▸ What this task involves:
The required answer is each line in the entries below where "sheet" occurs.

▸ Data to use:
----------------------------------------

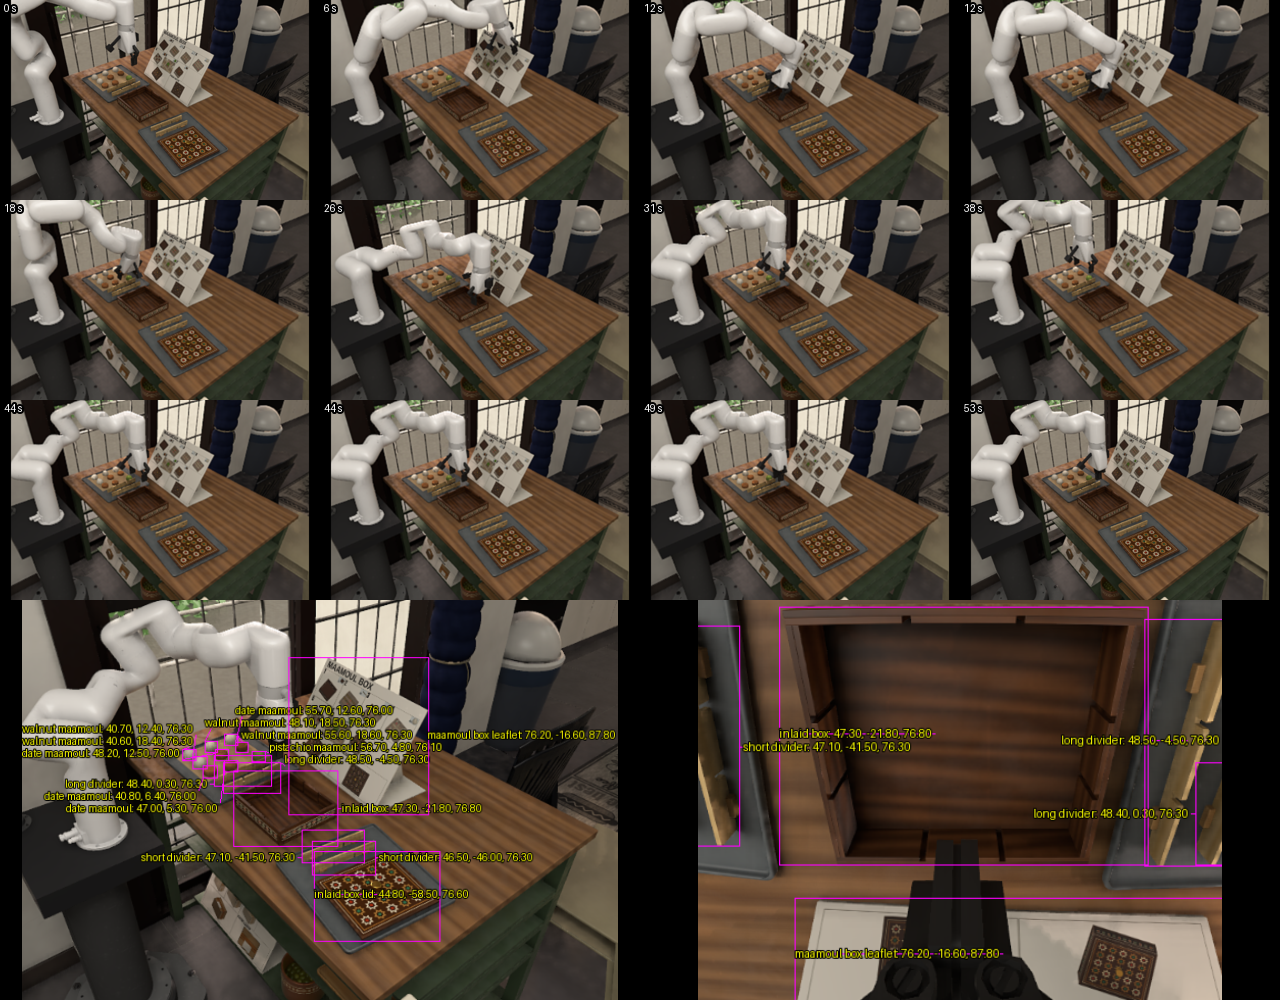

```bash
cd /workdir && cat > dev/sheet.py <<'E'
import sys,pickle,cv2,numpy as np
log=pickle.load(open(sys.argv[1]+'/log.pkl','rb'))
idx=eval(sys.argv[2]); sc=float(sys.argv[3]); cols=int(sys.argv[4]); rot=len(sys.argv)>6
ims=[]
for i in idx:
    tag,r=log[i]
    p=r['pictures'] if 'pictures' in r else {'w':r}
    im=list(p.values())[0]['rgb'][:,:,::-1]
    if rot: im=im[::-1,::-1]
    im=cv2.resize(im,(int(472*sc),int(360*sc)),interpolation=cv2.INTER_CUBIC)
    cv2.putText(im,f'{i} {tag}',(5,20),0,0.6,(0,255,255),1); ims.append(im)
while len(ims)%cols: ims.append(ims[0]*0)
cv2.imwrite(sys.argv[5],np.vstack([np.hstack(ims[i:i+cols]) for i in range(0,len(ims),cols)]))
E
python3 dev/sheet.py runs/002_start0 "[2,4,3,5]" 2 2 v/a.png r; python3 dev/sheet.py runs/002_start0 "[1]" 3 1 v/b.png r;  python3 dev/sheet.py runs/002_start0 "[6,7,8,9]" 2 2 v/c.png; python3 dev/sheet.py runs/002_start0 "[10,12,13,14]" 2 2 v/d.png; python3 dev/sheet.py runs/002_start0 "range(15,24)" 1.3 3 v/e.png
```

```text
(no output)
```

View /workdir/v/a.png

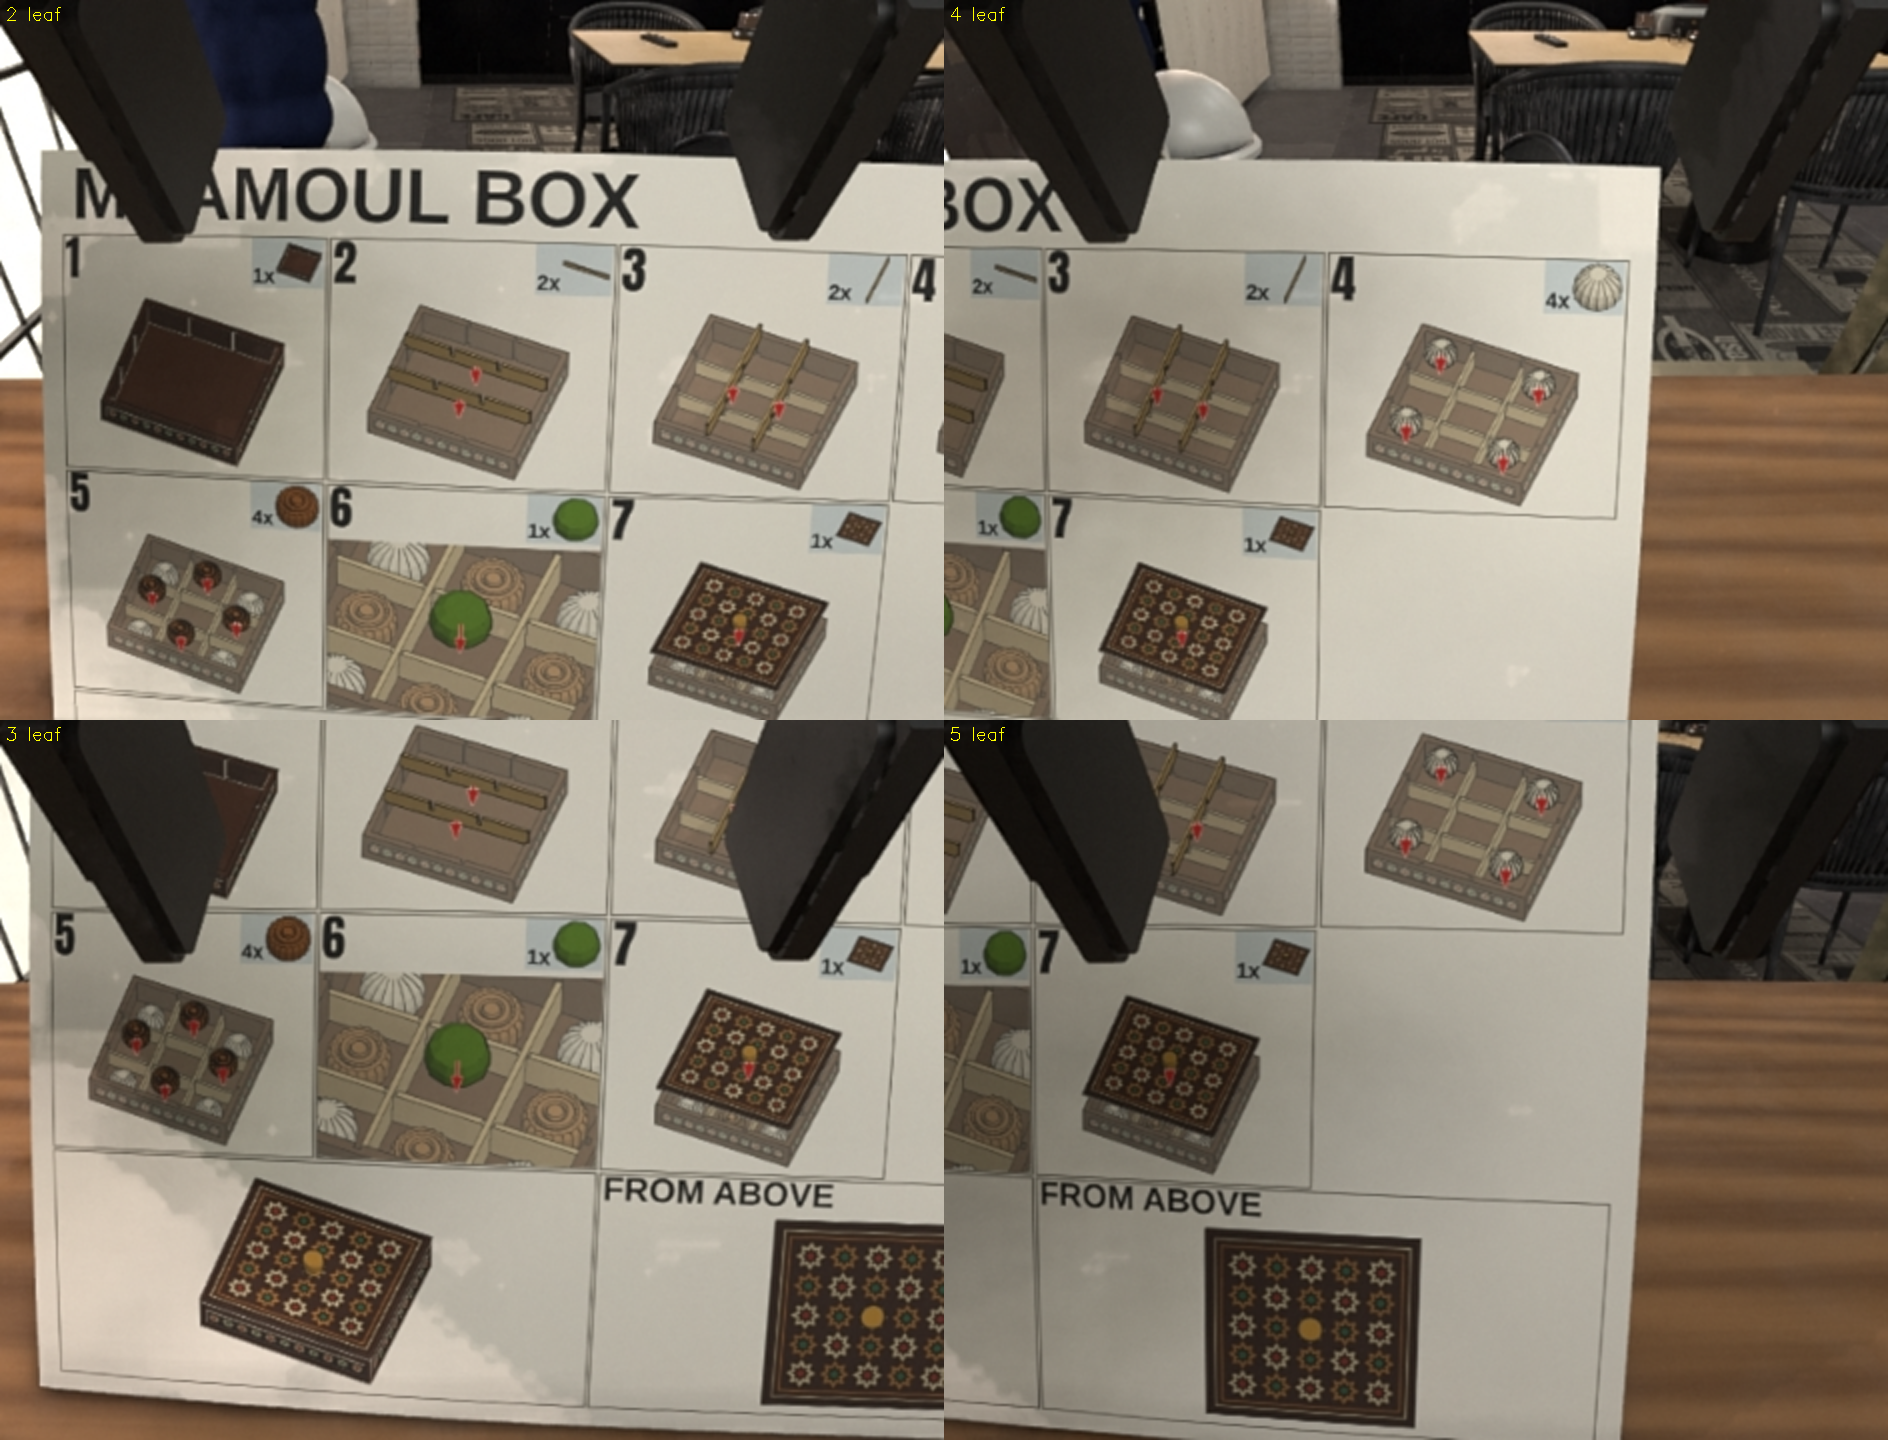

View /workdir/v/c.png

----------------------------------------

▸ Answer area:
cd /workdir && cat > dev/sheet.py <<'E'
python3 dev/sheet.py runs/002_start0 "[2,4,3,5]" 2 2 v/a.png r; python3 dev/sheet.py runs/002_start0 "[1]" 3 1 v/b.png r;  python3 dev/sheet.py runs/002_start0 "[6,7,8,9]" 2 2 v/c.png; python3 dev/sheet.py runs/002_start0 "[10,12,13,14]" 2 2 v/d.png; python3 dev/sheet.py runs/002_start0 "range(15,24)" 1.3 3 v/e.png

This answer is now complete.